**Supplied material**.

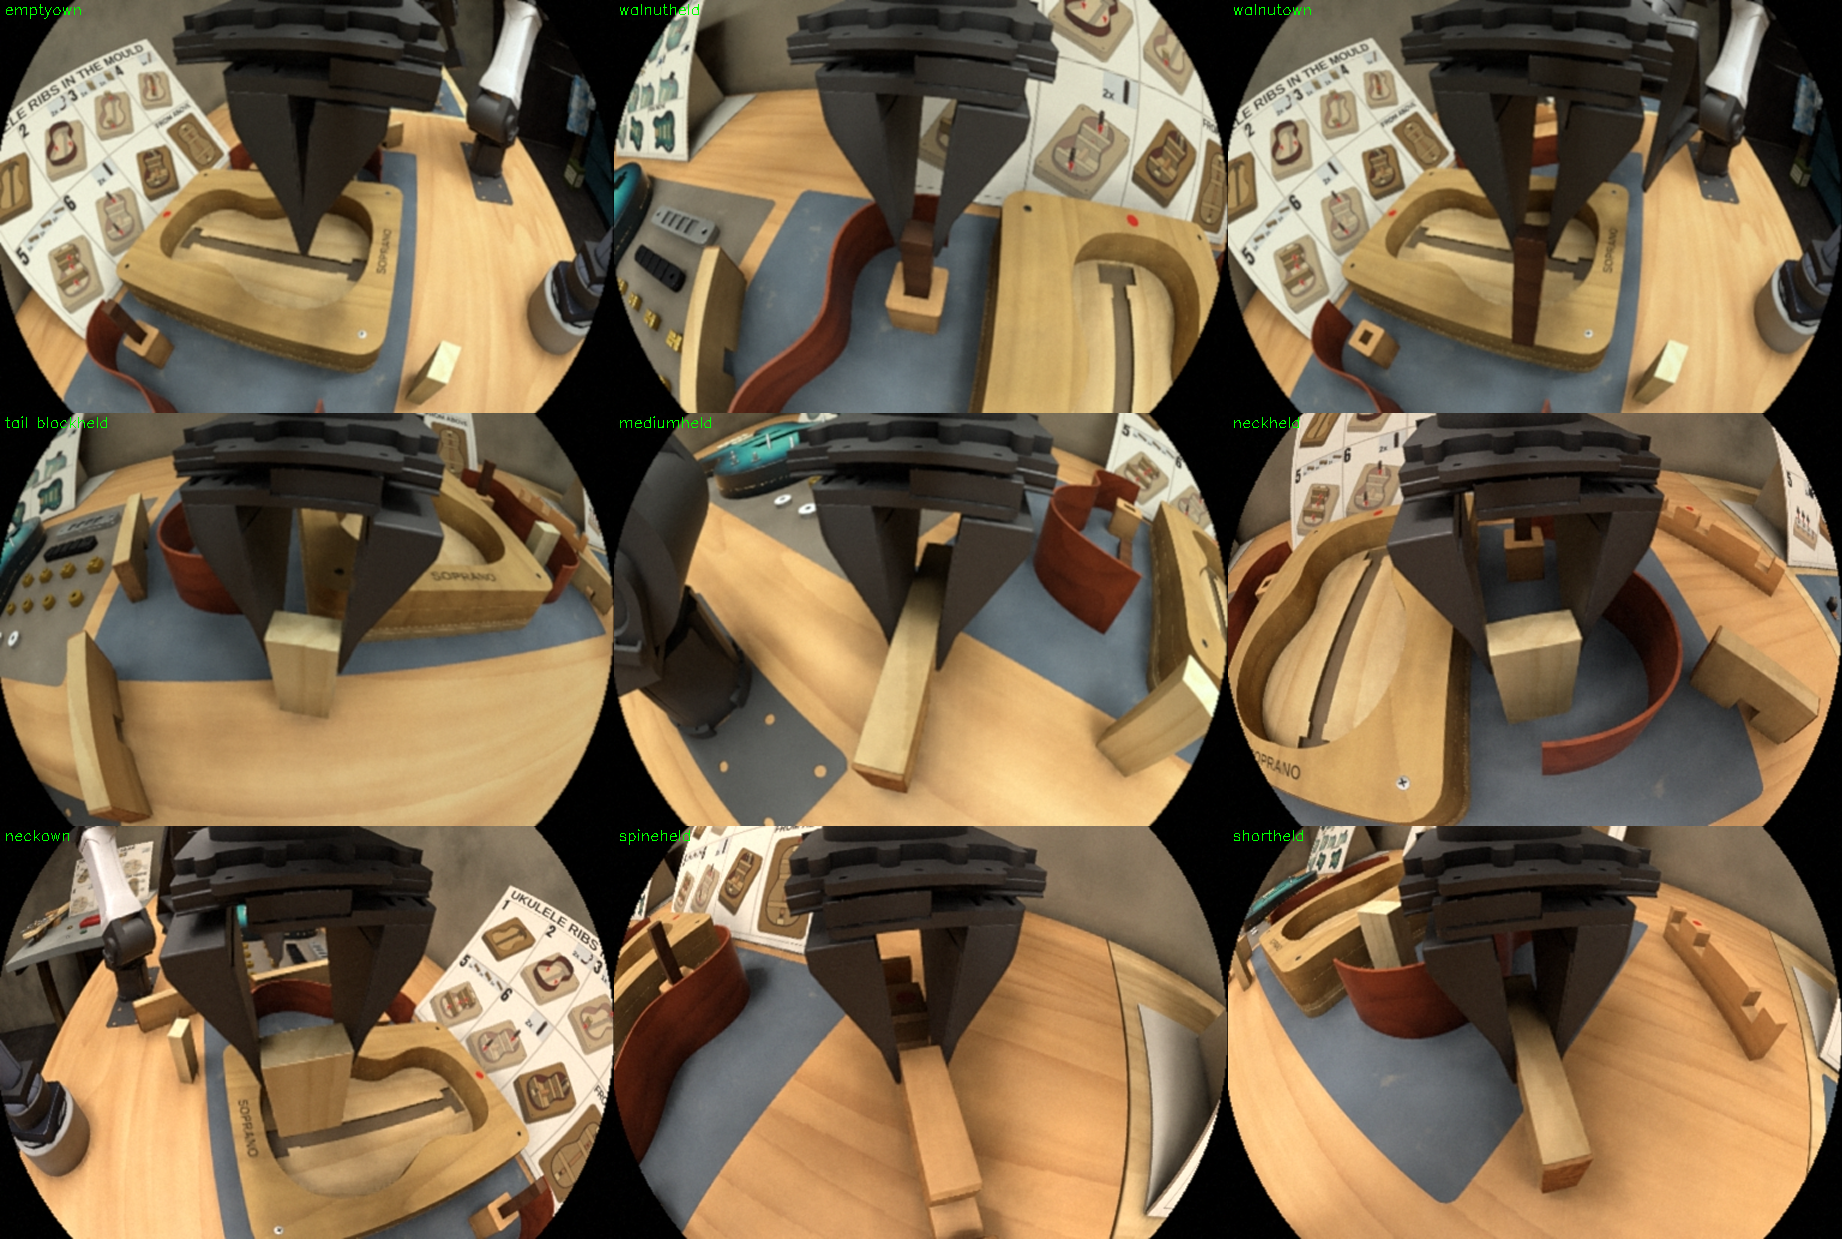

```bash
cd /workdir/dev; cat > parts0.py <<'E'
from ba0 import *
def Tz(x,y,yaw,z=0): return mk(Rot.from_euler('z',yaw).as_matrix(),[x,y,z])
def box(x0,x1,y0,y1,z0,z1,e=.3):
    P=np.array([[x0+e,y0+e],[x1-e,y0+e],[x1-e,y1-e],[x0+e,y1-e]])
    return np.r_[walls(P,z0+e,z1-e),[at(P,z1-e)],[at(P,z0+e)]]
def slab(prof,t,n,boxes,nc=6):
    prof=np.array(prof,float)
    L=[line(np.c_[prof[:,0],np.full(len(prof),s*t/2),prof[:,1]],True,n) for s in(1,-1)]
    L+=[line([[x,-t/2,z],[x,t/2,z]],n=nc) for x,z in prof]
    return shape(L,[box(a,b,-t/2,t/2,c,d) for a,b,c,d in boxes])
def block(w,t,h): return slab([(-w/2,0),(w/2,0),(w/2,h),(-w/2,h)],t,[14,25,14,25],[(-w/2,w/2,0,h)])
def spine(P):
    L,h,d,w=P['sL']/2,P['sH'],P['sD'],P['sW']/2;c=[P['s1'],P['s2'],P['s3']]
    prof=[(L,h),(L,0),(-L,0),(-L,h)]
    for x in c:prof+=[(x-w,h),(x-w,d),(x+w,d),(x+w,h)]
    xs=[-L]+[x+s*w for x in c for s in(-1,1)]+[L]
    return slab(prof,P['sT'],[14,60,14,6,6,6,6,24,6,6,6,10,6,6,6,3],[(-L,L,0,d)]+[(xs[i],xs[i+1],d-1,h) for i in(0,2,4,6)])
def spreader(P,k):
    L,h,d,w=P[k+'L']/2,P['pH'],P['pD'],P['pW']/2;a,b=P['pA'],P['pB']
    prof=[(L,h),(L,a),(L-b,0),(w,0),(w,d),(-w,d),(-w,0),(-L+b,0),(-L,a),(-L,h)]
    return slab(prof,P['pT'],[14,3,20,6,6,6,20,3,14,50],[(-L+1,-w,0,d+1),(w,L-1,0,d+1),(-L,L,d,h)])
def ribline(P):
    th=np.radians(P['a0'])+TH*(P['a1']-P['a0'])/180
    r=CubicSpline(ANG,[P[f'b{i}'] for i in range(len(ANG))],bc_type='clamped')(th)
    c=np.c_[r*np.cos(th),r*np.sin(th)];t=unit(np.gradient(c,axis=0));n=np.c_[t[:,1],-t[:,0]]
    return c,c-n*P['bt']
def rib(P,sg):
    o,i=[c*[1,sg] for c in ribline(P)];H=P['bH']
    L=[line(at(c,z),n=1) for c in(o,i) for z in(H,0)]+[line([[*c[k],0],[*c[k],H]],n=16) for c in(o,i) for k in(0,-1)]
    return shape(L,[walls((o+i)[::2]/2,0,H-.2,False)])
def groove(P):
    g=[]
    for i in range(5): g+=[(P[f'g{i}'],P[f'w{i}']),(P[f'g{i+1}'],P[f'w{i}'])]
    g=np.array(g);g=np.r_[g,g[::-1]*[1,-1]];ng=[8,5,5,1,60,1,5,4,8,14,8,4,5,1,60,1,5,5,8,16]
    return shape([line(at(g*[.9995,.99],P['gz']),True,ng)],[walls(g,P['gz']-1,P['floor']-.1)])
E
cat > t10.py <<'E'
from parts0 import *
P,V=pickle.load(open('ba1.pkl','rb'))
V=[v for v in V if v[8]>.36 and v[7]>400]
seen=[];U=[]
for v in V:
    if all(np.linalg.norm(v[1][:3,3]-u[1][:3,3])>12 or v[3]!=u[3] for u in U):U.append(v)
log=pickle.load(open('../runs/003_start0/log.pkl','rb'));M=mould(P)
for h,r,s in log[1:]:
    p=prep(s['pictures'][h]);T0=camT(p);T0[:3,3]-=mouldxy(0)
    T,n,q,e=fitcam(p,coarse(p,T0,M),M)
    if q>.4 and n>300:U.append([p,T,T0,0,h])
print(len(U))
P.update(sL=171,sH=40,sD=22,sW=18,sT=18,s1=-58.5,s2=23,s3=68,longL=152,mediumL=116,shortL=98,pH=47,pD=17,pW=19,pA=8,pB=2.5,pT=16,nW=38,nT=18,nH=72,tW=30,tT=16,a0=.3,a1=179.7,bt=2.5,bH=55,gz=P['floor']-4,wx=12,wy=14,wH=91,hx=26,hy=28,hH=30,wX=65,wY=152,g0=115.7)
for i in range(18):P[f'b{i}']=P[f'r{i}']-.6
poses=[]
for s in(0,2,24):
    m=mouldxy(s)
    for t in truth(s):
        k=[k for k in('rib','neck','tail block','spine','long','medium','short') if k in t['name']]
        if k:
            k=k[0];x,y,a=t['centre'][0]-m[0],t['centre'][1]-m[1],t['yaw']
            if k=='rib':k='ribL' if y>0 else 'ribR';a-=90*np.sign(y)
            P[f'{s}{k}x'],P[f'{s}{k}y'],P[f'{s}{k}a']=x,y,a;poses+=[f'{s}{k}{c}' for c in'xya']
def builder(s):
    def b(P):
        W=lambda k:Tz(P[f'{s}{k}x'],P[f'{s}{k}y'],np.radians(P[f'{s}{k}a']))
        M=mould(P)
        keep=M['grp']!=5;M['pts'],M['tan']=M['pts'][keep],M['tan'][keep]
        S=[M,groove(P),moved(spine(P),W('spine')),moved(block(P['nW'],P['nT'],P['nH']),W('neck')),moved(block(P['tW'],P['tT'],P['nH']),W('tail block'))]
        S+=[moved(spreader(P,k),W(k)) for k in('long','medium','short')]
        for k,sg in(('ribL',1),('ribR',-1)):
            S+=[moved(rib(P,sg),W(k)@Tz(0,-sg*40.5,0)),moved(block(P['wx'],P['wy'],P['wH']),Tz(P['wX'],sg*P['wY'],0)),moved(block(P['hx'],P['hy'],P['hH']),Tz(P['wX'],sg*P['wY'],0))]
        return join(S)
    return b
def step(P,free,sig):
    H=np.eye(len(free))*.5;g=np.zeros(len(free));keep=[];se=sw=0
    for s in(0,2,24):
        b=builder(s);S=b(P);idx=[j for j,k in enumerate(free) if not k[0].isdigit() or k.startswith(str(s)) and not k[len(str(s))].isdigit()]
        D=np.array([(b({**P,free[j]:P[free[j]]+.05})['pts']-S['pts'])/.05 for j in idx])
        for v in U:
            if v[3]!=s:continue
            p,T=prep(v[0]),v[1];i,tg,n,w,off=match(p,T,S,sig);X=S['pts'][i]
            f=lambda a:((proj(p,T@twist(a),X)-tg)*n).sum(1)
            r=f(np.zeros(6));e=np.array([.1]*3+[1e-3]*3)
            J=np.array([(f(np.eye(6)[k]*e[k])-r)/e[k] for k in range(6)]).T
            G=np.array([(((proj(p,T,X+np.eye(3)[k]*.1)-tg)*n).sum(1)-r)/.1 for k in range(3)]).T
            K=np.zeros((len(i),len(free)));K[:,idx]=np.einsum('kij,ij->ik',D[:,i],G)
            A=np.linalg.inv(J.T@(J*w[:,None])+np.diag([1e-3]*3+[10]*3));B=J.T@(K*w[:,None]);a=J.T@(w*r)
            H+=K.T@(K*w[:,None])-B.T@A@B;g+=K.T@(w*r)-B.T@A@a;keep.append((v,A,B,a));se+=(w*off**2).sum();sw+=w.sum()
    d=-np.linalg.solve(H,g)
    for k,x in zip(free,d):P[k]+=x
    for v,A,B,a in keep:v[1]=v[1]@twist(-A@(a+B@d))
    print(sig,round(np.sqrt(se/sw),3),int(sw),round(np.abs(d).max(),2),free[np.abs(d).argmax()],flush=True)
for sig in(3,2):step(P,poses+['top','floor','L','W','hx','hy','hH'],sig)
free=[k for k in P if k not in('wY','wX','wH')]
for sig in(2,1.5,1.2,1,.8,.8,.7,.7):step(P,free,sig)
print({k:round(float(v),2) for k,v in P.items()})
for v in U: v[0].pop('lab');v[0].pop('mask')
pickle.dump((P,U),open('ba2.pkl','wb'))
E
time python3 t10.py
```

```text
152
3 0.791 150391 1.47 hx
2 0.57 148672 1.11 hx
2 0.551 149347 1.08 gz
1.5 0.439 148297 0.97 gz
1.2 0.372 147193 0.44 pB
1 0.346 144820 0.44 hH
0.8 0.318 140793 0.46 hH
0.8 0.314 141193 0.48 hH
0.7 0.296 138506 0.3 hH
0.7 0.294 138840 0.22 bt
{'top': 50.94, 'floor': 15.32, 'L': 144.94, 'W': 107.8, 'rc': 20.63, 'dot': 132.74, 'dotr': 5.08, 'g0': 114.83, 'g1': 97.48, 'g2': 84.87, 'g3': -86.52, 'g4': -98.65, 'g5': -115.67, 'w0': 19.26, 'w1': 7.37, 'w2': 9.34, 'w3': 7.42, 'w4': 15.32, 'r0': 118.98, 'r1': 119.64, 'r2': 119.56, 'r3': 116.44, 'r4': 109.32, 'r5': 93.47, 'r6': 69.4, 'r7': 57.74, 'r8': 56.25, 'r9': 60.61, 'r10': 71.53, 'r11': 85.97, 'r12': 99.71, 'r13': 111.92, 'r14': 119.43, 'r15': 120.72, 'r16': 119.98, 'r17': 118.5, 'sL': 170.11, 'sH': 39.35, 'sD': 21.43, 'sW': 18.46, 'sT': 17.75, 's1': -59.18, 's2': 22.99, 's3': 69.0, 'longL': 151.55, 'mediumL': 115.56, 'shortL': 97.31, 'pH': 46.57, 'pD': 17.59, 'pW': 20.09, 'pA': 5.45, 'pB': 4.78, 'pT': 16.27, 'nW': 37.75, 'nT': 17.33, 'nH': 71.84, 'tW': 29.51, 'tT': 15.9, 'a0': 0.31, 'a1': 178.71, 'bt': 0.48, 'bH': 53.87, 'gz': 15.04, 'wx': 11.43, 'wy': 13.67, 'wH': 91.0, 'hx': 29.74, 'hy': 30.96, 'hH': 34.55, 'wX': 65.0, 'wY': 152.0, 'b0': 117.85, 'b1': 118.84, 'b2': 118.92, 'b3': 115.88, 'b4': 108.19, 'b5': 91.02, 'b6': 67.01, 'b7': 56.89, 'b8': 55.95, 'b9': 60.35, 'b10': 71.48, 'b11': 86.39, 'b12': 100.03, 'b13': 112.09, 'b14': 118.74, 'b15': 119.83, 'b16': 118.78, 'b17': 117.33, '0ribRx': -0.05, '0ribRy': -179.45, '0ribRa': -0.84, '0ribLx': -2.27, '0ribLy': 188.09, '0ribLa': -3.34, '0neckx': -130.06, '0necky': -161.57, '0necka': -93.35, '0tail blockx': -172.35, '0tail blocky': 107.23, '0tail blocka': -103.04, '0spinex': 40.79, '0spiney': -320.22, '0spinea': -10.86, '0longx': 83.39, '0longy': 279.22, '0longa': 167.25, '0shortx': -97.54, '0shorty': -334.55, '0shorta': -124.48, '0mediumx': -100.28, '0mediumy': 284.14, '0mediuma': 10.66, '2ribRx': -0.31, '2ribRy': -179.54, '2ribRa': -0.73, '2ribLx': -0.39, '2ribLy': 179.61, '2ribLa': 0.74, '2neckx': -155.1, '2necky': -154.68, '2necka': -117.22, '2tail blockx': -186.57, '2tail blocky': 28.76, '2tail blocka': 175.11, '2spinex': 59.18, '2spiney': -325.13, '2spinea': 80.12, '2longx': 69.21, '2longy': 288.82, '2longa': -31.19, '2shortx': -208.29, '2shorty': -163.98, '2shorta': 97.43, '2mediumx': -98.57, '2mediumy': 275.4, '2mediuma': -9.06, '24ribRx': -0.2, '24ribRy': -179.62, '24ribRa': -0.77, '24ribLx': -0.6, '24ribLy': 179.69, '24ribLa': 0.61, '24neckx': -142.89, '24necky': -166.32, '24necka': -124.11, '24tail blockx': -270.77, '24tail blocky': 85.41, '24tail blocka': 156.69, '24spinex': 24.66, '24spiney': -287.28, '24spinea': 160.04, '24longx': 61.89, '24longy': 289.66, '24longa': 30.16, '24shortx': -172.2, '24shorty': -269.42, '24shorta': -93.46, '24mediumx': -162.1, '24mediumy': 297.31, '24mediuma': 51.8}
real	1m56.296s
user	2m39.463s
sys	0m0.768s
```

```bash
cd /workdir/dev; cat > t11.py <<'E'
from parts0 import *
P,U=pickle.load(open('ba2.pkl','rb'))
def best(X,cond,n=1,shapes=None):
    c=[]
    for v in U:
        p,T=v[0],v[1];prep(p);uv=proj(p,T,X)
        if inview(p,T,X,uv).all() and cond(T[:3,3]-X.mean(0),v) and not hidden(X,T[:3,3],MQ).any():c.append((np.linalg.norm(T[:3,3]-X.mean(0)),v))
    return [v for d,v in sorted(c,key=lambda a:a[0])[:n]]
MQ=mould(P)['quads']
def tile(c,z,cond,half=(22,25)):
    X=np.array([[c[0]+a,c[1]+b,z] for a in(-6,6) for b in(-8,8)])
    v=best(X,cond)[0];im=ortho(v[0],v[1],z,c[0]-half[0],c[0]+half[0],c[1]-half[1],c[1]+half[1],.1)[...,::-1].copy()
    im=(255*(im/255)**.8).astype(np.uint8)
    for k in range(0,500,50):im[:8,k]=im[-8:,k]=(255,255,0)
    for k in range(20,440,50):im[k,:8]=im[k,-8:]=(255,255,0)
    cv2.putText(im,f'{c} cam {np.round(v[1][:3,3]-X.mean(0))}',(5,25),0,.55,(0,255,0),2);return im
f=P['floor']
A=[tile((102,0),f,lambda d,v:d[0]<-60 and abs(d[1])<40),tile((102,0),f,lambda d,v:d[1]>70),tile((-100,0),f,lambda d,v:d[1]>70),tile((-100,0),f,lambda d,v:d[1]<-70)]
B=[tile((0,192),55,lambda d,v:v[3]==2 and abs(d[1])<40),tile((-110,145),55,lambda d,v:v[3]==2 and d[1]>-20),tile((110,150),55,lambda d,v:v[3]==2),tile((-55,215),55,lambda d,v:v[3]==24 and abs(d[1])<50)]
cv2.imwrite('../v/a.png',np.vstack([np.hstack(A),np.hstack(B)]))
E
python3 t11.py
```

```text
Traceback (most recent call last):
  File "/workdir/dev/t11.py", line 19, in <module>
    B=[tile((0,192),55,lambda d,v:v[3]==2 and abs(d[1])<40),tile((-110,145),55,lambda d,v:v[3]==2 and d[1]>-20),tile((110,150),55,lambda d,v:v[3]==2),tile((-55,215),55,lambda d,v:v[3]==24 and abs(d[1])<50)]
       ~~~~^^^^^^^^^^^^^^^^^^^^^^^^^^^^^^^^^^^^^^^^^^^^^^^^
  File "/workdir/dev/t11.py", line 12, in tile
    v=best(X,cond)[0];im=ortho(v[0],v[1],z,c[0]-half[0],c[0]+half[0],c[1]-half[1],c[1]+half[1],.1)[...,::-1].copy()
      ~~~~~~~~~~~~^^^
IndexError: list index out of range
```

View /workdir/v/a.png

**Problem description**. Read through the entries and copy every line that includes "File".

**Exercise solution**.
  File "/workdir/dev/t11.py", line 19, in <module>
  File "/workdir/dev/t11.py", line 12, in tile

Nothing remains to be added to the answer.